Parce que son système nerveux est verrouillé.

Parce qu'elle ne sait plus vraiment qui elle est sans lui.

Parce que la peur, la honte et la culpabilité tiennent encore la porte fermée.

Parce que partir peut lui sembler plus dangereux que rester.

Son système nerveux est verrouillé. Après des années d'hypervigilance, le corps associe souvent le mouvement au danger. Partir n'est donc pas vécu comme une simple décision. C'est ressenti comme un saut dans le vide.

Elle ne sait plus qui elle est sans lui. L'emprise efface le soi par petites touches. À force de vivre dans le regard de l'autre, on perd sa propre boussole intérieure.

La honte la paralyse. Après des années, certaines femmes n'osent plus dire ce qu'elles vivent. Elles redoutent le jugement, la phrase de trop, la question violente : « pourquoi êtes-vous restée si longtemps ? »

Le départ lui paraît plus coûteux que le maintien du lien. Solitude, finances, fatigue, peur des représailles, menaces, chantage au suicide : autant de freins bien réels.

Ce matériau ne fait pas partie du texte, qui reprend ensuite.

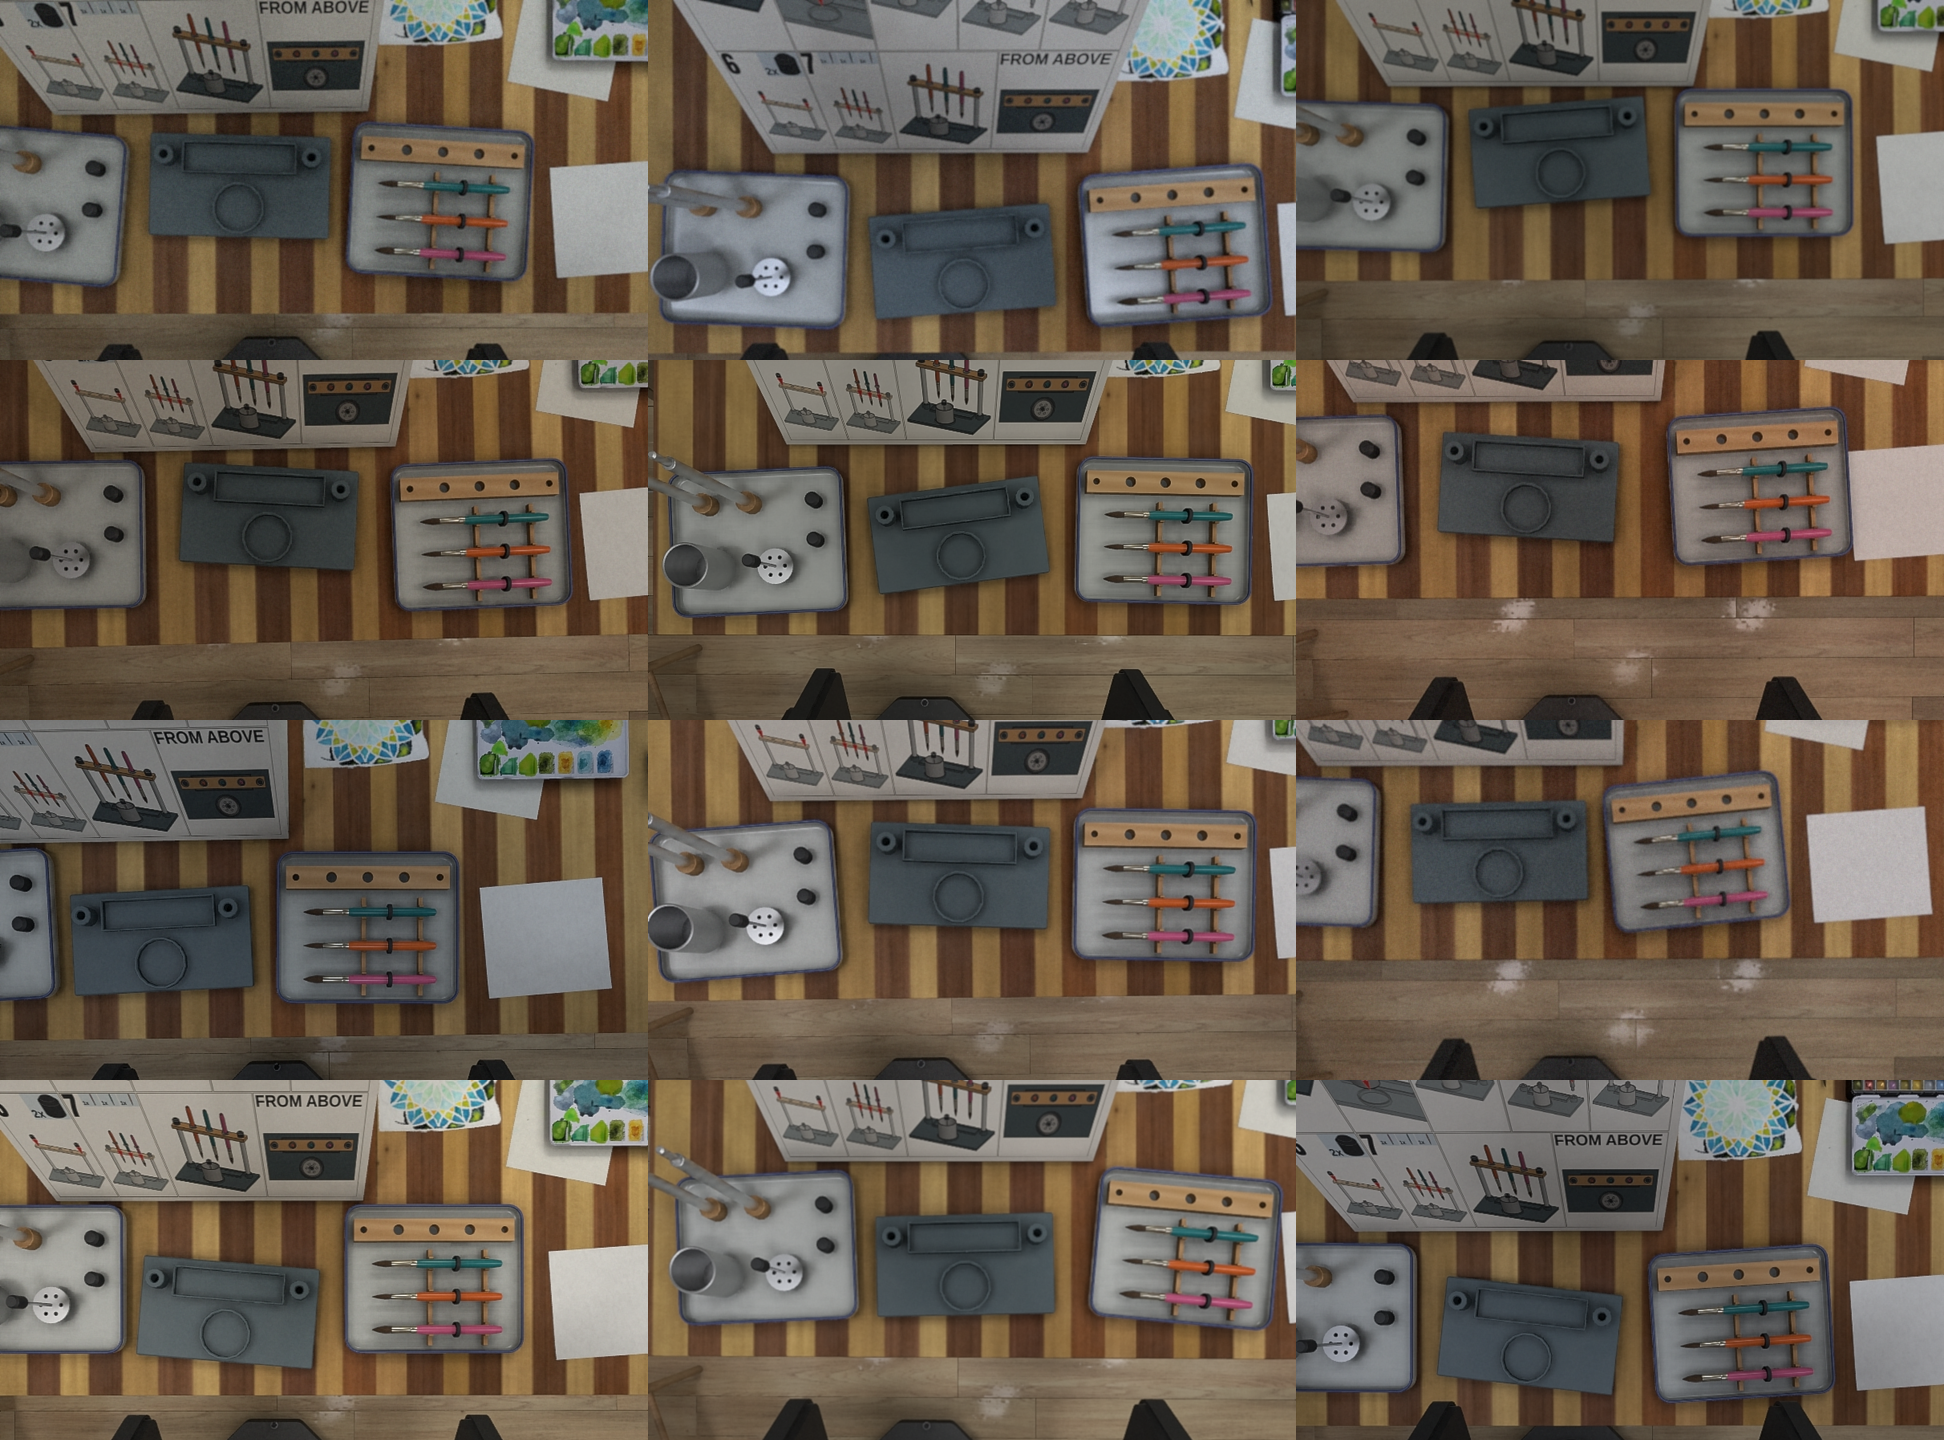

Les associations spécialisées rappellent précisément que ces mécanismes expliquent pourquoi il est si difficile de sortir d'une relation violente. Référence : Solidarité Femmes.

Elle ne reste pas parce qu'elle est faible. Elle reste parce qu'elle a survécu comme elle a pu.

05 · Aimer de loin

Et quand vous aimez quelqu'un qui est sous emprise ?

Il arrive qu'une personne qui vit une relation d'emprise croise, un jour, quelqu'un qui l'aime profondément. Quelqu'un qui voit clair. Quelqu'un qui voudrait la voir enfin libre. Peut-être est-ce votre cas aujourd'hui.

La psychologie décrit souvent, dans ces situations, deux dynamiques qui peuvent se superposer : un amour bien réel, et en même temps un lien qui réactive des blessures plus anciennes, comme le besoin de sauver, de réparer, ou de faire mieux que dans sa propre histoire.

Un amour vivant laisse, malgré la complexité, un fond de sécurité intérieure. Vous sentez que votre intégrité est respectée, que vous pouvez dire non, poser des limites, rester vous-même.

Un lien surtout nourri par la blessure laisse surtout dans l'obsession, la peur de perdre l'autre, et l'impression de devoir le ou la sauver à tout prix, quitte à vous oublier complètement.

La vérité, c'est que les deux peuvent coexister. Vous pouvez aimer vraiment quelqu'un, et en même temps sentir que cette histoire vient toucher, chez vous, l'ancienne place de l'enfant qui voulait sauver un parent. Le reconnaître ne diminue pas l'amour. Cela lui donne, au contraire, une chance de devenir plus juste.

La question clé n'est donc pas seulement : « est-ce que je l'aime ? » mais aussi : « qu'est-ce que ce lien me fait à moi ? » Est-ce qu'il me rend plus vivante, plus alignée, plus consciente ? Ou est-ce qu'il m'épuise, m'obsède, me replonge dans les mêmes mécanismes de sauvetage que ceux que j'ai connus plus tôt ?

Se poser ces questions ne veut pas dire cesser d'aimer. Cela veut dire cesser de se sacrifier. Et c'est souvent là que l'amour, s'il est bien là, peut commencer à respirer autrement.

06 · Le faux conseil

Pourquoi dire « quittez-le » ne suffit pas

Les proches disent souvent cela avec amour. Mais cette phrase ne tient pas compte du fonctionnement réel de l'emprise. Demander à une femme de partir immédiatement, sans considérer son rythme, sa peur et sa sécurité, peut l'isoler encore davantage.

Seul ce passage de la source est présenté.